Маруся знает, что Леша женился, ей написала Лида, бывшая соседка и подружка. Лешка привез жену из Перми, хорошая женщина, у них родился сын, и Лешка счастлив. Он платит приличные алименты, поздравляет Томочку с днем рождения, присылает подарки. Претензий к нему нет, претензии к ней, к Марусе.

Ей неприятно читать про Лешкину жену, хотя это глупо. «Ты же сама, своими руками, все сделала», – недоумевает Юля.

Все правильно, это был Марусин выбор. А Лешке она желает счастья, он заслужил.

Ее клонит в сон, но перед глазами мелькает сегодняшний день. Чудесный день, который они провели вместе с сестрой. Редкий день, когда Юлька не торопилась.
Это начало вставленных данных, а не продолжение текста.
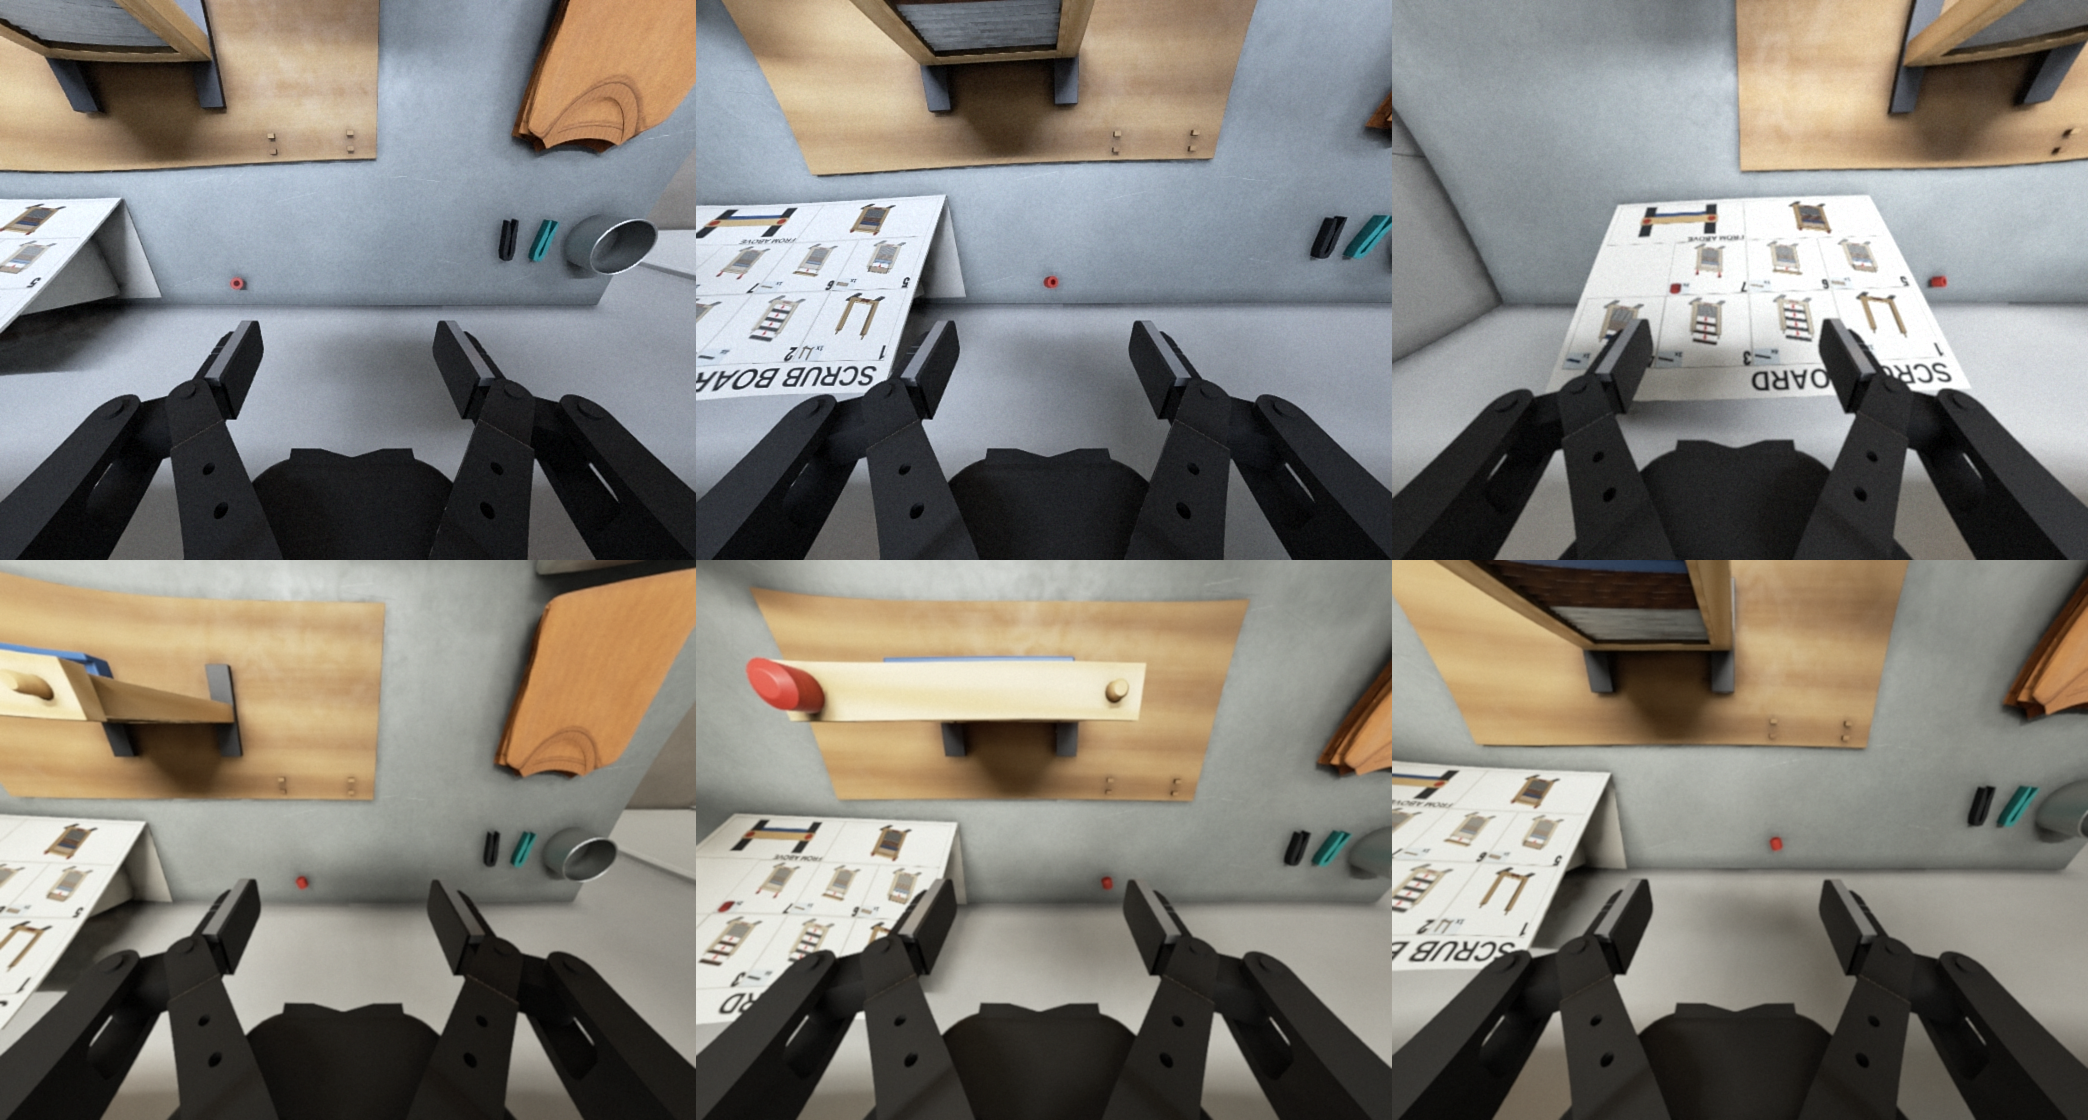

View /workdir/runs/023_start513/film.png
Налюбовались на бабье лето, на красавицу Москву и заодно надышались. Еще бы, такой сладкий воздух и так пахло грибами!

Была суббота, Юля с Игорем собирались в театр – тот самый редкий случай, когда оба были дома и свободны. Придирчиво оглядывая себя, Юля стояла перед зеркалом. Придраться было не к чему – в зеркале отражалась красивая, яркая, модная женщина. Она примерила серьги, покрутила головой, поправила волосы, и тут раздался звонок. Юля моментально узнала голос Кружняка и почувствовала, что слабеют ноги. Оглянулась – совсем рядом стоял пышный нарядный пуф, и, сев на него, она постаралась взять себя в руки. Еще не хватало, чтобы он уловил ее волнение и сбившееся дыхание! Такого удовольствия он точно не заслужил. А Кружняк, кажется, совершенно спокоен, говорит о банальных, будничных вещах, как будто они расстались неделю назад.

– Как дела, как сестра, отец, мачеха? – Услышав, что отца больше нет, погрустнел: – Соболезную. А что не обратилась, я бы помог? Любое кладбище, лучшее место.

Юля сухо ответила, что они справились. Кружняк задал следующий вопрос:

– А как с работой, довольна?

Юля думала об одном – что ему от нее нужно. Просто так он не позвонит, у него ничего просто так не бывает. Из вежливости спросила, как он. Кружняк ответил, что женил сына, ждет внука, в общем, все хорошо. Юля поинтересовалась не собирается ли он на заслуженный отдых.